Casting Lines for Future Tournaments

August 12, 2016

By Jack Roberts
MHSAA Executive Director

The MHSAA is best known to the public for the tournaments it conducts to conclude the fall, winter and spring seasons each school year.

These tournaments, the first and largest program of the MHSAA, have survived the Vietnam War, the Korean conflict and two World Wars. They have survived the technology bubble, the housing collapse, the energy crisis and the Great Depression.

MHSAA tournaments existed at the dawn of aviation and at the time of our nation’s lunar landing. Popes, presidents and governors have changed and changed again and again, and MHSAA tournaments roll on year after year.

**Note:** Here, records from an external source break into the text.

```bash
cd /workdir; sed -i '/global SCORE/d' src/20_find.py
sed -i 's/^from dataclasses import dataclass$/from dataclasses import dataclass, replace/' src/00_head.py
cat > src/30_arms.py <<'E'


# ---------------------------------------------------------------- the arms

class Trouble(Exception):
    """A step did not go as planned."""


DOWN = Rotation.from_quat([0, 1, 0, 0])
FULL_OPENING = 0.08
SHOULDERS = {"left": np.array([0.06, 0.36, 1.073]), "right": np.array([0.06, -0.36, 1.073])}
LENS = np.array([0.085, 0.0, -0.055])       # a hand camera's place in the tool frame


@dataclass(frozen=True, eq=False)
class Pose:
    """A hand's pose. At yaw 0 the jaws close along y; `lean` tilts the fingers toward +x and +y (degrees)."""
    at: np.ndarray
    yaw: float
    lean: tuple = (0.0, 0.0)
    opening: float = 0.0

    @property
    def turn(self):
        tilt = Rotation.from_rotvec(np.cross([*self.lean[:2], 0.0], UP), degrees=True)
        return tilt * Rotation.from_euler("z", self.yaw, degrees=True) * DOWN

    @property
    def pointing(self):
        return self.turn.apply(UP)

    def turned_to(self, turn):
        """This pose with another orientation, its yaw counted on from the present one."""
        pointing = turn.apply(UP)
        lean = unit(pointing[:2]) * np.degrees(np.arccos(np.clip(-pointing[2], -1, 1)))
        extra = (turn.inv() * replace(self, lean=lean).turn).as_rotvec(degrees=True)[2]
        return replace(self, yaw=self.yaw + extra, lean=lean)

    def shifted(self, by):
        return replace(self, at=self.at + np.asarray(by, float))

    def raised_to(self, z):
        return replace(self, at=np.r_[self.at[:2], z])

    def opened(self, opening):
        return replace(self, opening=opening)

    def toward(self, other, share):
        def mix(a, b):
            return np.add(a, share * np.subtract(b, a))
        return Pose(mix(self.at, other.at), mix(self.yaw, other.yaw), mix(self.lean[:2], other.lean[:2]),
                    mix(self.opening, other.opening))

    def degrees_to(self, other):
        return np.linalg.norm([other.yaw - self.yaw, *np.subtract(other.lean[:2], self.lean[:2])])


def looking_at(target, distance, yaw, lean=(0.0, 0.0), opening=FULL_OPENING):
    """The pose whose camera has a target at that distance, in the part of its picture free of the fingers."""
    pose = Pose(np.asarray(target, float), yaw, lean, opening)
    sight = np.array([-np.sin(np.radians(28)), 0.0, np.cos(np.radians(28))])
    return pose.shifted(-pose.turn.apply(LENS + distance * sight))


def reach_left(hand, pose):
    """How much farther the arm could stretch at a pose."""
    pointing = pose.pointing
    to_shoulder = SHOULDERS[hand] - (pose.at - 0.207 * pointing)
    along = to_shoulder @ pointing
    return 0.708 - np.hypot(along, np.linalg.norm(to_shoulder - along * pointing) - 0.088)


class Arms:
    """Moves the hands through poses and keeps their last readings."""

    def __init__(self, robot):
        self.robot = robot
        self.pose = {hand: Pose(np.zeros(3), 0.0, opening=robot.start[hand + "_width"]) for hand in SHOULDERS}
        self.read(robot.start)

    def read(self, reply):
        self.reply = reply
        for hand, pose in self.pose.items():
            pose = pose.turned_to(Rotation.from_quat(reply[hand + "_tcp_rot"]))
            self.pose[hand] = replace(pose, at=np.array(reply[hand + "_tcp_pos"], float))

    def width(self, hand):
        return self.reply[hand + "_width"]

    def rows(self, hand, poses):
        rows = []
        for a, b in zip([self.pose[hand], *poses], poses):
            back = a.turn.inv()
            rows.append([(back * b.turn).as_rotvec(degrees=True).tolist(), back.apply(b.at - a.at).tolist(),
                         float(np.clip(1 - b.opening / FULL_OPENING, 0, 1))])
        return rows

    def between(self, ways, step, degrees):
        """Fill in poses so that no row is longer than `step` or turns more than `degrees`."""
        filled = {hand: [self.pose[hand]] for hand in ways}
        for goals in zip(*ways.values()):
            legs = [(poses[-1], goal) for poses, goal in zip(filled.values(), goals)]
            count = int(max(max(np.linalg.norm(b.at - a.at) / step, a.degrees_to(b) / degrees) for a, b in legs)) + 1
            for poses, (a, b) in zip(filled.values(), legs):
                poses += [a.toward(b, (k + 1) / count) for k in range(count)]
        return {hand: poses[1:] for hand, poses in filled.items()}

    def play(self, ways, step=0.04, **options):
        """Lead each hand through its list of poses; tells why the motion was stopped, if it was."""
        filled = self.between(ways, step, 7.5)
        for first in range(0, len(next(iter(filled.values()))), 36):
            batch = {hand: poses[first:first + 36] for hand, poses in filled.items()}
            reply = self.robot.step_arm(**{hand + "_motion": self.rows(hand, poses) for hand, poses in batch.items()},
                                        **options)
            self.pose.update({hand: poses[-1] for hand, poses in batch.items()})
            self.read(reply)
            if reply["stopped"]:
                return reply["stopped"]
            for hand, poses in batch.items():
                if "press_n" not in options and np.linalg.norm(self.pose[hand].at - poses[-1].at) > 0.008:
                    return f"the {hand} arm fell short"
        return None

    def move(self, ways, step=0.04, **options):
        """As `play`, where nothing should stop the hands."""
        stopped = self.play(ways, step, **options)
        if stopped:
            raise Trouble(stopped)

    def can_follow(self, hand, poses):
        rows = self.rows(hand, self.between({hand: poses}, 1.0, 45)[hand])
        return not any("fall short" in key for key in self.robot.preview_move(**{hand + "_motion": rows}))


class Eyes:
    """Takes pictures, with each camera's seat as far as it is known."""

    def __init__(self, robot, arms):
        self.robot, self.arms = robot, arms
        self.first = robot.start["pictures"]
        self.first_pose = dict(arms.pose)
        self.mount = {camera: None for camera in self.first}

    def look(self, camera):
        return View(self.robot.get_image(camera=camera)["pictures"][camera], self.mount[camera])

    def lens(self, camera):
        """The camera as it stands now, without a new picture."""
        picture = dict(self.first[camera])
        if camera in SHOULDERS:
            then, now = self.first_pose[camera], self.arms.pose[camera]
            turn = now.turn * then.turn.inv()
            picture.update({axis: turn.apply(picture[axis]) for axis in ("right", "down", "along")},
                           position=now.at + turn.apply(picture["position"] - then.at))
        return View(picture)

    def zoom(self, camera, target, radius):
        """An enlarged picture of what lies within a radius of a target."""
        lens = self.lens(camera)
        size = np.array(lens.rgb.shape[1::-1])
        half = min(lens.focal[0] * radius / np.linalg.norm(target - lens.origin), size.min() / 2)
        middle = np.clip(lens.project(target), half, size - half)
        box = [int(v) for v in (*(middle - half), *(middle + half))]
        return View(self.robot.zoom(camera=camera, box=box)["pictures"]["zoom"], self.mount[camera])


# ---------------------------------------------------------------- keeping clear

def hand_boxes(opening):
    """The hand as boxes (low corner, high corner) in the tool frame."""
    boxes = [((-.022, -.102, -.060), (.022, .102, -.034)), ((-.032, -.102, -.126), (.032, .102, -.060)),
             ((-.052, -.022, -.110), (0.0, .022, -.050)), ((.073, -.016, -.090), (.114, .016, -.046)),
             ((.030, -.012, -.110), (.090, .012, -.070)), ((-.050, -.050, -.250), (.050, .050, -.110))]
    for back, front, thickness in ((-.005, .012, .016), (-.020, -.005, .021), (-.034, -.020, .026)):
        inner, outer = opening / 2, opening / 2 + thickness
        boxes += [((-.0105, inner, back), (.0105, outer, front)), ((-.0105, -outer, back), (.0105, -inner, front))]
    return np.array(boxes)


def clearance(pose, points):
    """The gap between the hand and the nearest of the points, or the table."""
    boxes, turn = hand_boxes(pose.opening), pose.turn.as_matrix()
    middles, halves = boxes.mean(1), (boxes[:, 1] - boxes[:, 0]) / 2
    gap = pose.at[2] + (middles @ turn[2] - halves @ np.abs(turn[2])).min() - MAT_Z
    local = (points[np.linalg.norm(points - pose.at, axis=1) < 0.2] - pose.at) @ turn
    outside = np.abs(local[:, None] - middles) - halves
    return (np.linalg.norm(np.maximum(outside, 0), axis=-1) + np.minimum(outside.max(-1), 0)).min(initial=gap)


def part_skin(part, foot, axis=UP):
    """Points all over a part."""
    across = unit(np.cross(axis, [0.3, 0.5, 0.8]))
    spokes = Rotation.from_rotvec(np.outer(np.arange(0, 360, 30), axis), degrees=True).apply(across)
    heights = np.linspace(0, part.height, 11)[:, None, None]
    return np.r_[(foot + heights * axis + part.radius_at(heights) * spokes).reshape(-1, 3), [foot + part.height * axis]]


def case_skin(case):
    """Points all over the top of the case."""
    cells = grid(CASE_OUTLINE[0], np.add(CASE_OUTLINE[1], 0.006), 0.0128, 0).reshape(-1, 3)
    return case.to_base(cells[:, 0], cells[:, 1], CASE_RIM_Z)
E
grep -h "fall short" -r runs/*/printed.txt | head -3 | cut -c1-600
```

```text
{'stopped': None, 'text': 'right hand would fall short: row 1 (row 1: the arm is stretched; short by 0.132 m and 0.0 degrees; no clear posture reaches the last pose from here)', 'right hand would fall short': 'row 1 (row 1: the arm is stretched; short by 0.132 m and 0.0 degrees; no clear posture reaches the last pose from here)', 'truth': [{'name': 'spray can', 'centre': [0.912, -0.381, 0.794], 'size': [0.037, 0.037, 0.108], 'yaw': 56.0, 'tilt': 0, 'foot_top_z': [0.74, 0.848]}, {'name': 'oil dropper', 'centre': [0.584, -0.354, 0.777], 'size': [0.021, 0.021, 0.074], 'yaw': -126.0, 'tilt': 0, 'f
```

But the sense of tradition and permanence and inevitability of MHSAA tournaments doesn’t dissuade us from asking questions about our tournaments, even some of the most basic questions. Here are two.

Question #1

I have long been and will always be an advocate for a Ryder Cup format for the MHSAA Golf Finals, and a team tennis approach to the MHSAA Tennis Finals; but 90 years of tradition is hard to overcome. Might this be a more exciting format? Could it be co-ed? Could it reverse the decline in boys tennis participation, and increase girls golf participation? Wouldn’t it be fun to try?

Periodically, the International Olympic Committee requires each of the designated Olympic sports to defend its status, to state its case why the sport should remain a part of the Olympic program. Then, after a series or votes that retain one sport at a time, the IOC drops the sport that makes the weakest case. It does so to make room for one of the previously unlisted sports that makes the best case for inclusion.

This would appear to keep the existing Olympic sports on their toes, and to keep the Olympic movement fresh and reflective of modern trends in sports.

While I would not enjoy the controversy, I can see the potential for some positive results if the MHSAA were to invoke the same policy for determining the 14 tournaments it will provide for girls and the 14 for boys.

This might cause us to consider more deeply what a high school sport should look like, or at least what an MHSAA tournament sport should stand for.

On the one hand, we might be inclined to drop tournaments for those sports that involve mostly non-faculty coaches and non-school venues, or require cooperative programs to generate enough participants to support a team, or resort almost entirely to non-school funding, or cater to individuals more than teams.

Or perhaps this process would cause policymakers to forget traditional thinking and ask: “In this day and age, should we shake off traditional notions of sport and consider more where modern kids are coming from?” That might mean fewer team sports and more individual sports, more “extreme” sports like snowboarding and skateboarding, and more lifetime sports, meaning not just golf and tennis and running sports, but also fishing and even shooting sports.

Currently, MHSAA policy states that the MHSAA will consider sponsorship of a tournament series for any sport which 64 member schools conduct on an interscholastic basis as a result of action by the governing boards of those schools.

Should the only question be how many schools sponsor a sport, or must an activity also have certain qualities and/or avoid certain “defects?” What should an MHSAA tournament sport look like and stand for?

Question #2

Bristling from criticism that his association is a money-grabbing exploiter of children, my counterpart in another state said, “If we were running our programs just to make money, we would do very many things very differently.” I knew exactly what he meant.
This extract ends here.